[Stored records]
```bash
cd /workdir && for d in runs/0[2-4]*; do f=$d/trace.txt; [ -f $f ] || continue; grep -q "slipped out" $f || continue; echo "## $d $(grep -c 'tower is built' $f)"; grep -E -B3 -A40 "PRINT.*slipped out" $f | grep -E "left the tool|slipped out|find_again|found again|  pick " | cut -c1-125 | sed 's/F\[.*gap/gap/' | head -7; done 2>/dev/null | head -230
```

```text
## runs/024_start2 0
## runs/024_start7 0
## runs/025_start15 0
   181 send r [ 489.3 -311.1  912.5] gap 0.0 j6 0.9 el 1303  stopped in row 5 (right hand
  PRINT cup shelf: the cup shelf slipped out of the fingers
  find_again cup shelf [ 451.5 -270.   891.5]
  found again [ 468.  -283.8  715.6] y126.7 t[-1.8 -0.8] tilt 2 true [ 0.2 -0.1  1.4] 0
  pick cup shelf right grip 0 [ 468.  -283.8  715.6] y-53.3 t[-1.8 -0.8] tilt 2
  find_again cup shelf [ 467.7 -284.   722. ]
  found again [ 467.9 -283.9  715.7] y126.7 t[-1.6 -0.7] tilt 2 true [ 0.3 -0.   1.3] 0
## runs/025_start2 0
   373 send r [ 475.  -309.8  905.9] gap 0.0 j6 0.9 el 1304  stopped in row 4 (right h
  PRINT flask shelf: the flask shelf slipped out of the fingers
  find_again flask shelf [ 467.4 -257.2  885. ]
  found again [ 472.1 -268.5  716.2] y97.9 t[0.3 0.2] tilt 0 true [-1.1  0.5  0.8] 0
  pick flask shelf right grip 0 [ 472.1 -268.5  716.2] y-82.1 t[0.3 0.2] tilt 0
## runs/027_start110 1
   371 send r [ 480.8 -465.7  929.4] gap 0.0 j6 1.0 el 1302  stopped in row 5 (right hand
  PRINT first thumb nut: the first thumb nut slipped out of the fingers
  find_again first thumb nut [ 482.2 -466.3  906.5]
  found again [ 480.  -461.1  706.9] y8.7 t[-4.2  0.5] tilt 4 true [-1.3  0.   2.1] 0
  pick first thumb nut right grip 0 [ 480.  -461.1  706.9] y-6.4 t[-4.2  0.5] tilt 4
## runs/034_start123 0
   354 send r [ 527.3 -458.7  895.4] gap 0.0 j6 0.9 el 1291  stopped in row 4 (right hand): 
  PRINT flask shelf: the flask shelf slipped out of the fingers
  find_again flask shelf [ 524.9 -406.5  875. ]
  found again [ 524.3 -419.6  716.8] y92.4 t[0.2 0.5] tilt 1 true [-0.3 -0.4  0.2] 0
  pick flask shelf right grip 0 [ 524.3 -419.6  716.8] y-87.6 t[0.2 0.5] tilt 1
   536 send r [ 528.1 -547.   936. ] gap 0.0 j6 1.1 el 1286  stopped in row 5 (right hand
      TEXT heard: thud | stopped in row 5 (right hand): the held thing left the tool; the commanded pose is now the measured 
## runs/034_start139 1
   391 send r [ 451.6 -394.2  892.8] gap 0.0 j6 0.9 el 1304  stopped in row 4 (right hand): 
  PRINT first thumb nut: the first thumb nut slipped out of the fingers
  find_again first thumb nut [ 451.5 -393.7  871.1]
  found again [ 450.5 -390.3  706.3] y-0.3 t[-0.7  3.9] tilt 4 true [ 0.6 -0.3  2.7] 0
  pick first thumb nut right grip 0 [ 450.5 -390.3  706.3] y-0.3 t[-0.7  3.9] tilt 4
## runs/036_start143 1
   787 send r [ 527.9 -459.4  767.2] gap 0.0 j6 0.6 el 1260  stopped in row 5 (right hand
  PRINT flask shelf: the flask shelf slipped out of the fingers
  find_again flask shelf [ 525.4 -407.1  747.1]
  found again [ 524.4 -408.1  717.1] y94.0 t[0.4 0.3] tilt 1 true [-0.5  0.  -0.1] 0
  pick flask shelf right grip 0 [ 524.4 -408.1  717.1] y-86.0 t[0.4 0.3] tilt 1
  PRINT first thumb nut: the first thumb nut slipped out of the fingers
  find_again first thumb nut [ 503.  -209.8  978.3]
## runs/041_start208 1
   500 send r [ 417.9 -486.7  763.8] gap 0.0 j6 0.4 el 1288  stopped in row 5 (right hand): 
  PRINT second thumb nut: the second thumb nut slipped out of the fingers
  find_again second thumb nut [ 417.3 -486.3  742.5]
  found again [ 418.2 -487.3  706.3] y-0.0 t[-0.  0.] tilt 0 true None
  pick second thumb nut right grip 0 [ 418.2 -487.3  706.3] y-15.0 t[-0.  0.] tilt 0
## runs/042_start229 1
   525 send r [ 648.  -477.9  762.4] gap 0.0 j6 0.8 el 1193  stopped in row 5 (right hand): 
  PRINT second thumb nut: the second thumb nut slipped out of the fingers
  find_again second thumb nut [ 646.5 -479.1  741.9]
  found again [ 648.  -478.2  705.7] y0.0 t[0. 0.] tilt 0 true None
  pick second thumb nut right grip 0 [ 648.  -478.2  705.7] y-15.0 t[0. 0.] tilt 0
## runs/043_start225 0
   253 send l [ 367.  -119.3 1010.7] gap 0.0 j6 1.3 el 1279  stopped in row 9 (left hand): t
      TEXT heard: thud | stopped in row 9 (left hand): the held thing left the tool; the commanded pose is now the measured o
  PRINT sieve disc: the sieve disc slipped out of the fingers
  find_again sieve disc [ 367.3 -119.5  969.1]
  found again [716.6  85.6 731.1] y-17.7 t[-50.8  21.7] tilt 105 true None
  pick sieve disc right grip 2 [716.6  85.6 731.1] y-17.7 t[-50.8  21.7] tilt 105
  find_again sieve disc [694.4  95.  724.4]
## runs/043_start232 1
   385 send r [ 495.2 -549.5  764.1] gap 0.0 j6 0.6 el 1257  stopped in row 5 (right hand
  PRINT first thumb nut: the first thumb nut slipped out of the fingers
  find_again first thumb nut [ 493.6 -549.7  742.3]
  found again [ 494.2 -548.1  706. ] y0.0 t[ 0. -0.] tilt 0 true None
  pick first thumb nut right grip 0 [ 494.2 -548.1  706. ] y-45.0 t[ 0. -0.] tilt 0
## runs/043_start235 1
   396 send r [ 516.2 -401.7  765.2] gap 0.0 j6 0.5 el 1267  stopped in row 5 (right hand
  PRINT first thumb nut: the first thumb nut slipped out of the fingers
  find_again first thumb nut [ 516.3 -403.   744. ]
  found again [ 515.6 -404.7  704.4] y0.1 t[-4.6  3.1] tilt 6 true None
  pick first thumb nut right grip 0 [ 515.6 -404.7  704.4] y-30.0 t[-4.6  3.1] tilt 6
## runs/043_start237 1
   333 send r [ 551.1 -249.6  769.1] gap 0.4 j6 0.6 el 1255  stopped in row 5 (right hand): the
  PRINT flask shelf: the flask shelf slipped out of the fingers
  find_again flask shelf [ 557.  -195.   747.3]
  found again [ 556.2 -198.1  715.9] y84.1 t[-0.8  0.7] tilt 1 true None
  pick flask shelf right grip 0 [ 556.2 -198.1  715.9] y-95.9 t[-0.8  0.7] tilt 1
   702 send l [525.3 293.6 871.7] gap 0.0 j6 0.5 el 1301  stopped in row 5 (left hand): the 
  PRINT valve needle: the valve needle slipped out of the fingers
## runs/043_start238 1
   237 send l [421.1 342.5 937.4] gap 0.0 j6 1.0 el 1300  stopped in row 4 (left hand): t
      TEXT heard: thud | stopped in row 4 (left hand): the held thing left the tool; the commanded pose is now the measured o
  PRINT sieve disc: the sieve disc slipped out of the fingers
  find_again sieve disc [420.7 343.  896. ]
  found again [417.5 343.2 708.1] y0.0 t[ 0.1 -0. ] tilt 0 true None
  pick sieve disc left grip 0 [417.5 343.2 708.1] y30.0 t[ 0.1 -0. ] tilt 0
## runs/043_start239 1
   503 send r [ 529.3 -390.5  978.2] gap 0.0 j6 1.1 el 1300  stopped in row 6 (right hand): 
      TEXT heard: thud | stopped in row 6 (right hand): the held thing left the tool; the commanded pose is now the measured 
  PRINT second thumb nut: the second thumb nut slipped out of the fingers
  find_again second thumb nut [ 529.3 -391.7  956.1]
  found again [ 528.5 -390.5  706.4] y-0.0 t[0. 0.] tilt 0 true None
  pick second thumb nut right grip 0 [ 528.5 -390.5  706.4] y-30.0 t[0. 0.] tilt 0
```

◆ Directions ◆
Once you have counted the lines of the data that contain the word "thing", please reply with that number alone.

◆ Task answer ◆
4